Maus, as currently published, is a collection of graphic stories that were serialized between 1974 and 1991. (It has been previously released as two volumes--My Father Bleeds History, and Here My Troubles Began, and this edition combines them all.)  I'd heard of it over the years, but finally read it after my daughter was assigned a copy for her history class. (At 17, it was the kid's first experience with the comic book format, which makes me feel as though I've failed as a parent.) It's a family memoir, his father's recollection of the Holocaust, and the author's own reflection of the legacy it left on himself and his family. I've been finding it difficult to review, and obviously it's taken me some time.

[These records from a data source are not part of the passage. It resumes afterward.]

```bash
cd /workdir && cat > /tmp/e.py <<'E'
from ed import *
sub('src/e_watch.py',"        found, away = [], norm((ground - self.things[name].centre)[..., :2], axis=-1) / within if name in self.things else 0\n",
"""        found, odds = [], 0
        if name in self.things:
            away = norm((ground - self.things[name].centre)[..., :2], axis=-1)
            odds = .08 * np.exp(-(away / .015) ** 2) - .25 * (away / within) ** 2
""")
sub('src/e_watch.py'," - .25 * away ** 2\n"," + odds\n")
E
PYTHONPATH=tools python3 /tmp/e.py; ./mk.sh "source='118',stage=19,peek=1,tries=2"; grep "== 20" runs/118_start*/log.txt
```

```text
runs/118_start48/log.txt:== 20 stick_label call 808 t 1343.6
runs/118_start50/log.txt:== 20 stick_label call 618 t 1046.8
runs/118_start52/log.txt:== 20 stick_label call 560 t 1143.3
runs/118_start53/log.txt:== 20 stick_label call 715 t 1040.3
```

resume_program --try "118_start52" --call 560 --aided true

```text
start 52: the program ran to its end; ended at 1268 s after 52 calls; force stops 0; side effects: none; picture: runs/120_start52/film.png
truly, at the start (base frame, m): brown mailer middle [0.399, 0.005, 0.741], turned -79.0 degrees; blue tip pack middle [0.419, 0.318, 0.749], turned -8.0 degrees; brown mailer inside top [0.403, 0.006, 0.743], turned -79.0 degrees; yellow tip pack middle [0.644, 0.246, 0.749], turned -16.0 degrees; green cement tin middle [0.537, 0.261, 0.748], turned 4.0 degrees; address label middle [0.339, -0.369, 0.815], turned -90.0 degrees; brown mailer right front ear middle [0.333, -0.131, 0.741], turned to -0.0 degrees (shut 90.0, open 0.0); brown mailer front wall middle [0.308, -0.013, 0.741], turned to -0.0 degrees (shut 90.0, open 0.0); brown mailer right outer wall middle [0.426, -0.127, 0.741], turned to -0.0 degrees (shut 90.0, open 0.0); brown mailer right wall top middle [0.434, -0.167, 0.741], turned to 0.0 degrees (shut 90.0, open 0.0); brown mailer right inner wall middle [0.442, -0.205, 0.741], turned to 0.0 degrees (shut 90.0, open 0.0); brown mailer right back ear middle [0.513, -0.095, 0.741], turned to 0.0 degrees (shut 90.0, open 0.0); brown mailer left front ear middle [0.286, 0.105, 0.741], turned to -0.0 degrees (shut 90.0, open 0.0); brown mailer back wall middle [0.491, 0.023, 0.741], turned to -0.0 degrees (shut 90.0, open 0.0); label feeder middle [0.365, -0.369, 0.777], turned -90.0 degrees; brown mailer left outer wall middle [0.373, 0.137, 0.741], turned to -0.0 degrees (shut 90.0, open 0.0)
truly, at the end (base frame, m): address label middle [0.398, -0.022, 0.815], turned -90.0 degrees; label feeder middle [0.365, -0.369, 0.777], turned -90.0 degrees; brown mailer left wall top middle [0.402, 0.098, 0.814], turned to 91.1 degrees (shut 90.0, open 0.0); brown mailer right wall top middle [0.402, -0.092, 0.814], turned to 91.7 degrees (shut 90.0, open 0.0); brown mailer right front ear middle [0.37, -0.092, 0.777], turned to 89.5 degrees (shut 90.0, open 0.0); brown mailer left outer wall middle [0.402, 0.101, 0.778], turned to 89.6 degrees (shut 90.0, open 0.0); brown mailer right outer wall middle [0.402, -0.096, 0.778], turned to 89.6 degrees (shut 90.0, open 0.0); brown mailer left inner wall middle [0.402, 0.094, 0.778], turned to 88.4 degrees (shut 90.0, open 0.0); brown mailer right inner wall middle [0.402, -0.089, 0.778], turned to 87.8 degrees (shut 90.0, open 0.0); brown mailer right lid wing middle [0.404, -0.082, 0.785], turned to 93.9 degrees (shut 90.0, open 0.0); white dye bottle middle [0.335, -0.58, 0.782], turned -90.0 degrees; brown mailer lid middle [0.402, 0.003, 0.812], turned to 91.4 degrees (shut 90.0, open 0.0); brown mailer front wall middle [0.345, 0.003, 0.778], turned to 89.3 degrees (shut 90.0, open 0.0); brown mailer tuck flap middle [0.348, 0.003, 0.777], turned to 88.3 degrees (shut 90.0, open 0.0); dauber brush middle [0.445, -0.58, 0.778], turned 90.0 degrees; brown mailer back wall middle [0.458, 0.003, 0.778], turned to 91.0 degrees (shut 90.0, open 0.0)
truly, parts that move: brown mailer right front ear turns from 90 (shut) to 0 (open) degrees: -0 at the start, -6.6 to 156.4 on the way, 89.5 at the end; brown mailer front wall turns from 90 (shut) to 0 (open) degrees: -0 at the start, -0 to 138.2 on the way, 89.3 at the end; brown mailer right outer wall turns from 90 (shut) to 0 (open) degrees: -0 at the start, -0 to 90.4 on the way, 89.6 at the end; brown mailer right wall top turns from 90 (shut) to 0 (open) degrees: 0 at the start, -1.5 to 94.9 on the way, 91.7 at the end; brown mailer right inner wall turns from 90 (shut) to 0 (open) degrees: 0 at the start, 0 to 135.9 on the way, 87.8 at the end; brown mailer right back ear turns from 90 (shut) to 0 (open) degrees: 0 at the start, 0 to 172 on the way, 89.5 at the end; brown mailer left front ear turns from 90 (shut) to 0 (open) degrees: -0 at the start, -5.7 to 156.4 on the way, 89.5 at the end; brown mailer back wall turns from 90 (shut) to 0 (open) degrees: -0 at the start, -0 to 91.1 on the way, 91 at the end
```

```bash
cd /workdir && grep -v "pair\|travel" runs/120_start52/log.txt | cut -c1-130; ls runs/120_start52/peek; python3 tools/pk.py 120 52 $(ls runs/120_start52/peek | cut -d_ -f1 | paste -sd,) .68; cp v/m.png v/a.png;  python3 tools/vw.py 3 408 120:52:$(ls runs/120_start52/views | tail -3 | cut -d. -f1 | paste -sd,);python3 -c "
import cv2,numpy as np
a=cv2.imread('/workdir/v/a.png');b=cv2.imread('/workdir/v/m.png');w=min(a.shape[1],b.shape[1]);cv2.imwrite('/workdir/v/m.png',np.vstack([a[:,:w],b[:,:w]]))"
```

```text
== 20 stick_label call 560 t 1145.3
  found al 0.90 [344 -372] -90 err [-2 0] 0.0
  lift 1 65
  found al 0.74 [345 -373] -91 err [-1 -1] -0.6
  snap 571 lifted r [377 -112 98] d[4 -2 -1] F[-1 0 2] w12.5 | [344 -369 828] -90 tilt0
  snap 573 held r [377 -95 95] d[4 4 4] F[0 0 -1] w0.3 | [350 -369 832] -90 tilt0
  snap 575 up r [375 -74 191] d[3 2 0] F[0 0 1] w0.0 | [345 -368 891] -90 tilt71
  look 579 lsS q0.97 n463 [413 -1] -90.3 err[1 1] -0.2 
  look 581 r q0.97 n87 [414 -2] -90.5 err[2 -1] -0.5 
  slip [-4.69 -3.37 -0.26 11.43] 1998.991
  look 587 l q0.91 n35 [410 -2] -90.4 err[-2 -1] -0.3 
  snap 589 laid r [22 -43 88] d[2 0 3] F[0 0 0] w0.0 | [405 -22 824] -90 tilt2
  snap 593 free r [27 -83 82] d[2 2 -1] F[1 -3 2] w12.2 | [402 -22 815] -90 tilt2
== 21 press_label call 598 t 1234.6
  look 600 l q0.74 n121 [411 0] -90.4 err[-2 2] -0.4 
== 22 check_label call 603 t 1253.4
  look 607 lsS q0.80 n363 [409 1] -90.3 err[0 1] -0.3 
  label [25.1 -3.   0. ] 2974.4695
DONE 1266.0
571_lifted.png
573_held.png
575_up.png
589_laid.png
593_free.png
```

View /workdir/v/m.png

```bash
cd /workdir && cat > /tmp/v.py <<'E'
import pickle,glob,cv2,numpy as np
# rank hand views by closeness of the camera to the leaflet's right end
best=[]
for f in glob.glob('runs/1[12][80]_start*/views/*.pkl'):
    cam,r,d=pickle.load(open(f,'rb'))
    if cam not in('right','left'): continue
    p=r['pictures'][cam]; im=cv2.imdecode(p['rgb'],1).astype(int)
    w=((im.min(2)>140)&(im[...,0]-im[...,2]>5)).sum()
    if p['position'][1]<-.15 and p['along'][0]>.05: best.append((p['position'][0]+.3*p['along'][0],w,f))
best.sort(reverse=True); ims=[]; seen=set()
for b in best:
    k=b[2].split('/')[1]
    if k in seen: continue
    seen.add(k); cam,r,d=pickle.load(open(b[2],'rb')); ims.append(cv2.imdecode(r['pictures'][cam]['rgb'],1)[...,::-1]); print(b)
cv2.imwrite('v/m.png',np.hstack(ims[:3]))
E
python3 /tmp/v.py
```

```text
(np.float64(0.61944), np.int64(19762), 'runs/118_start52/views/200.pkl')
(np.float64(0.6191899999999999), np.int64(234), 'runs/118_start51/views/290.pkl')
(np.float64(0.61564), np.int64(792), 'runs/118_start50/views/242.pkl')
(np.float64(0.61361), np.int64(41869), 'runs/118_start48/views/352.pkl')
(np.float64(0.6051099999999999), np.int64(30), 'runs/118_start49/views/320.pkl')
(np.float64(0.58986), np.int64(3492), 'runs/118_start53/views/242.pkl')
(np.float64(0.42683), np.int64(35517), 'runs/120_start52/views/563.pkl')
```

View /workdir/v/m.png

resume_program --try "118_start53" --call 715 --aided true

I can't do much service describing Spiegelman's significance in the underground comics movement (go to Wikipedia for that), but suffice to say, don't think superheroes and adolescent nerds here: this is a man who advocates cartooning and comics as an intellectual art form (Maus is the first publication in this format to win a Pulitzer), and experiments with the dense quality of the medium for storytelling. He is particularly invested, I think, in working out which sorts of things comic frames are particularly well-suited to convey, and how working concepts out in that medium can add something unique to the storytelling, with a taste for pushing boundaries. (In an explicit example, there's a clever segment discussing how voices and stories can be impositions on memory, but graphic art is unique in that it can communicate wordlessness.)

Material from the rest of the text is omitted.